Velvety, savory, and endlessly spoonable, this rich mushroom dish pairs cremini mushrooms with garlic, herbs, and a creamy parmesan-enhanced sauce — thickened naturally using gelatin and konjac instead of starch. Serve as a luxurious side, a base for protein, or spooned over high-protein flatbreads. Bonus: it stores and reheats like a dream.
Course Side Dish
Cuisine European-inspired / High Power Diet
Prep Time 10 minutes
Cook Time 20 minutes
Total Time 30 minutes
Servings 6
Calories 180kcal

Ingredients

  • 2 lbs brown mushrooms cremini, sliced
  • 2 tbsp butter or avocado oil for dairy-free
  • 3 cloves garlic minced
  • tsp sea salt divided
  • ½ tsp black pepper
  • ½ tsp dried thyme or Italian seasoning
  • cups coconut cream or heavy cream unsweetened, no additives
  • 2 tbsp grated parmesan or nutritional yeast for dairy-free
  • ½ tsp konjac powder for thickening
  • 1 tsp unflavored gelatin bloomed in 1 tbsp cold water
  • 1 tbsp lemon juice or white wine vinegar
  • Optional: chopped fresh parsley for garnish

Instructions

  • 🍳 Step 1: Sauté Mushrooms
  • Heat butter in a large skillet over medium-high heat.
  • Add sliced mushrooms and ½ tsp salt. Cook uncovered, stirring occasionally, until moisture is released and mushrooms begin to brown (10–12 minutes).
  • 🧄 Step 2: Build Flavor
  • Add garlic, black pepper, and thyme. Cook 1–2 minutes until fragrant.
  • Lower heat to medium.
  • 🥄 Step 3: Cream & Thicken
  • Stir in coconut cream or heavy cream and remaining 1 tsp salt. Bring to a gentle simmer.
  • Sprinkle in konjac powder, stirring continuously to avoid clumping.
  • In a small dish, bloom gelatin in 1 tbsp cold water for 2–3 minutes. Then stir into the skillet until fully dissolved.
  • Add parmesan and lemon juice.

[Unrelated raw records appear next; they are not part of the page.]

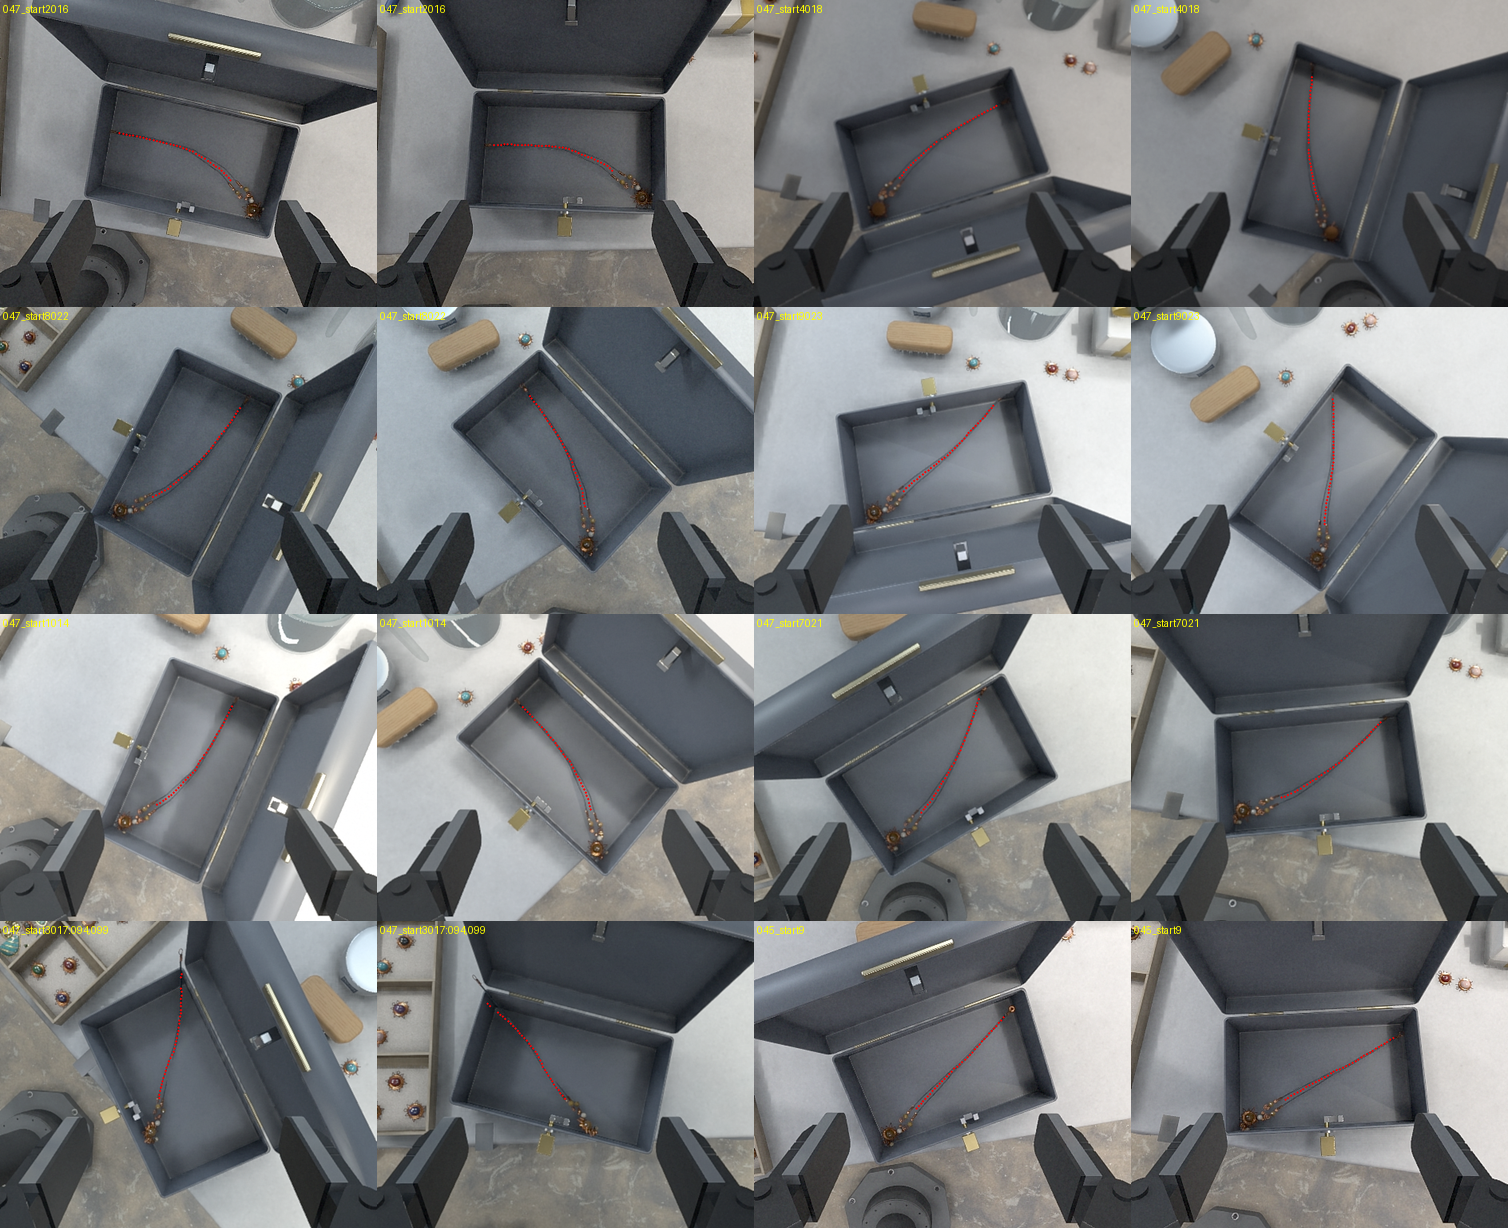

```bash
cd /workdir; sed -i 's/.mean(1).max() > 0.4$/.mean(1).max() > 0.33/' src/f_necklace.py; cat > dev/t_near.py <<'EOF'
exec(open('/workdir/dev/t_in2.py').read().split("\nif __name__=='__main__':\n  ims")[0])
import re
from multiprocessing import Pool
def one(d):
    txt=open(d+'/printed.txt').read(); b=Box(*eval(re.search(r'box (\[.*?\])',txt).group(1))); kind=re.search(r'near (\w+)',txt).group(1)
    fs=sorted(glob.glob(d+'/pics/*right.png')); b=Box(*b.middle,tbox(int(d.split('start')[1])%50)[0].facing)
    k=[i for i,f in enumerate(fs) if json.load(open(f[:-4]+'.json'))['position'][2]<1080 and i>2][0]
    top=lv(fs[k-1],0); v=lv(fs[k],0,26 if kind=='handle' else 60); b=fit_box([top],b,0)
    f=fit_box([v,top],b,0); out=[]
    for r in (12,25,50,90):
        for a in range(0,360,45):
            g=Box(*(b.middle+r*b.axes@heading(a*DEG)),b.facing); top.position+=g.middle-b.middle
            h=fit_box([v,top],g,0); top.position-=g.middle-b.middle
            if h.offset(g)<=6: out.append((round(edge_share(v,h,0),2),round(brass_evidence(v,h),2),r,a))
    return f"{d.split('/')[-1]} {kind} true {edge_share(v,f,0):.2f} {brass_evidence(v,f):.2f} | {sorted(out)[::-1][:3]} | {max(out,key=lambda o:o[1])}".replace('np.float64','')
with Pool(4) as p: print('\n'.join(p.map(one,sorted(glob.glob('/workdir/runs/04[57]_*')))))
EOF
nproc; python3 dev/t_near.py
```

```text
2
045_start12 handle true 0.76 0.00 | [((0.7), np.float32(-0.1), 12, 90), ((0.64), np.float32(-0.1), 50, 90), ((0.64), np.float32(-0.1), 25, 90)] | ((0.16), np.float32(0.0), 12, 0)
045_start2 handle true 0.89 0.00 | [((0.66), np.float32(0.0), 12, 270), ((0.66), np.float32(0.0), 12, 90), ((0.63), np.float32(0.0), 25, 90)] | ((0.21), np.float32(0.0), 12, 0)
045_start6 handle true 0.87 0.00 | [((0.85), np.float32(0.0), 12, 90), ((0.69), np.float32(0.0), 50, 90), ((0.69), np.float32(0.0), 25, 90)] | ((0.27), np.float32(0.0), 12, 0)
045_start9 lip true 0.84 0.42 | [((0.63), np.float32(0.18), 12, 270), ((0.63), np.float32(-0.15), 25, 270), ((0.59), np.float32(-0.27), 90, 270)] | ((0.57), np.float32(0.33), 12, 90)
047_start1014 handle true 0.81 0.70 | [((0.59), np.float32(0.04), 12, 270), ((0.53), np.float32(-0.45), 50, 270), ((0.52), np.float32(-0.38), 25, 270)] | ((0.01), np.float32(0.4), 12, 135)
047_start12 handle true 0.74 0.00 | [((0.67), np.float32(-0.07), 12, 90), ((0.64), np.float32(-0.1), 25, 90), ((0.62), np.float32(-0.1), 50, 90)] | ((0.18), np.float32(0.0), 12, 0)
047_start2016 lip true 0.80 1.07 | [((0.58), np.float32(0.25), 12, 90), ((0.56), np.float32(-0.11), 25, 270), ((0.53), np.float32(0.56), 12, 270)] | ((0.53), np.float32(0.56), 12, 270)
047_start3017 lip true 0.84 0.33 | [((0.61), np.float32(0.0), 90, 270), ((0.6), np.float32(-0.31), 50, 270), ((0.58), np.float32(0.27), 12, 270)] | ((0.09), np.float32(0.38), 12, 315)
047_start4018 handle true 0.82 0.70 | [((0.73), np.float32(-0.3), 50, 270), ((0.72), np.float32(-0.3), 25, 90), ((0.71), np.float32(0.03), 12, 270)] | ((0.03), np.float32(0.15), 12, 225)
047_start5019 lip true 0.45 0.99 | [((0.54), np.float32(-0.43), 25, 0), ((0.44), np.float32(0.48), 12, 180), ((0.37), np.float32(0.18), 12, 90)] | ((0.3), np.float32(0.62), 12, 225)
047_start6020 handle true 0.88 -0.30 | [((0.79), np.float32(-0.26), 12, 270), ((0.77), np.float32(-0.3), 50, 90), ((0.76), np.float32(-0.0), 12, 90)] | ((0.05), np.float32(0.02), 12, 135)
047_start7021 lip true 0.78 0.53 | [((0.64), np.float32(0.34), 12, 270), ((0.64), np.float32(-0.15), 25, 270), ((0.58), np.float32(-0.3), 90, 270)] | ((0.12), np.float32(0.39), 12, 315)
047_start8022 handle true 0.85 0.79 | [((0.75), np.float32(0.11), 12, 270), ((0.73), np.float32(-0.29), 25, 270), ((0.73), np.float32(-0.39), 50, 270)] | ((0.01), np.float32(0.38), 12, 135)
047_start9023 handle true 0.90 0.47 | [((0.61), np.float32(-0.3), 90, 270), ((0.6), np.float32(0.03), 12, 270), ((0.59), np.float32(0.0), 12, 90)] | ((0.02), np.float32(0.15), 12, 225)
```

Simmer 3–5 more minutes until sauce thickens and coats the mushrooms.

Notes

  • Taste and adjust seasoning if needed.
  • Garnish with parsley and serve warm.
  • Refrigerator: Up to 5 days in airtight container
  • Freezer: Up to 1 month (thaw gently and stir well when reheating)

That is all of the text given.